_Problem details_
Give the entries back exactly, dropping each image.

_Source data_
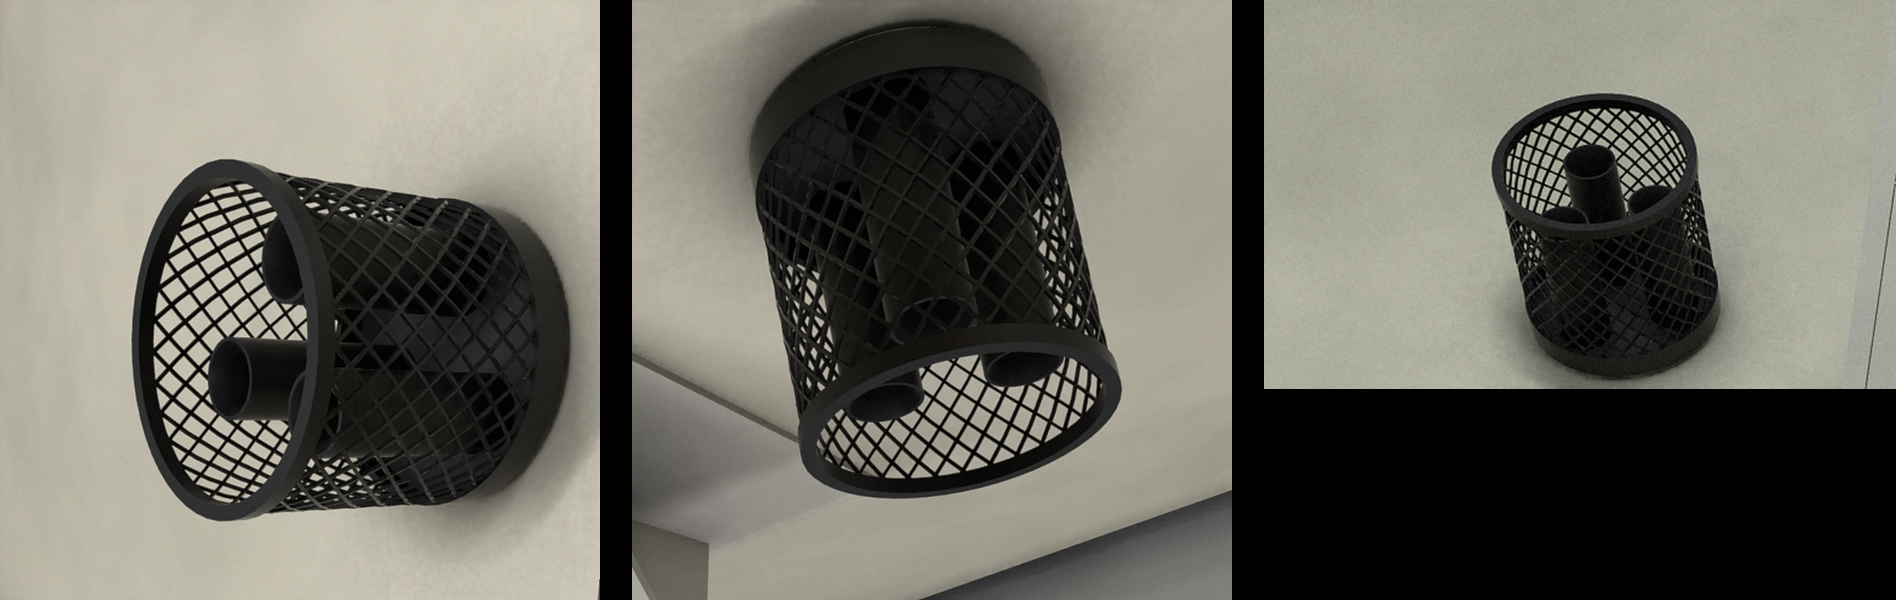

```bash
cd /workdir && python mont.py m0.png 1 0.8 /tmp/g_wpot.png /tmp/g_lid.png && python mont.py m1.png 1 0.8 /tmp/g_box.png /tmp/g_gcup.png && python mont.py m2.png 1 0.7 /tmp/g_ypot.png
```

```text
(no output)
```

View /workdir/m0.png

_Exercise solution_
```bash
cd /workdir && python mont.py m0.png 1 0.8 /tmp/g_wpot.png /tmp/g_lid.png && python mont.py m1.png 1 0.8 /tmp/g_box.png /tmp/g_gcup.png && python mont.py m2.png 1 0.7 /tmp/g_ypot.png
```

```text
(no output)
```

View /workdir/m0.png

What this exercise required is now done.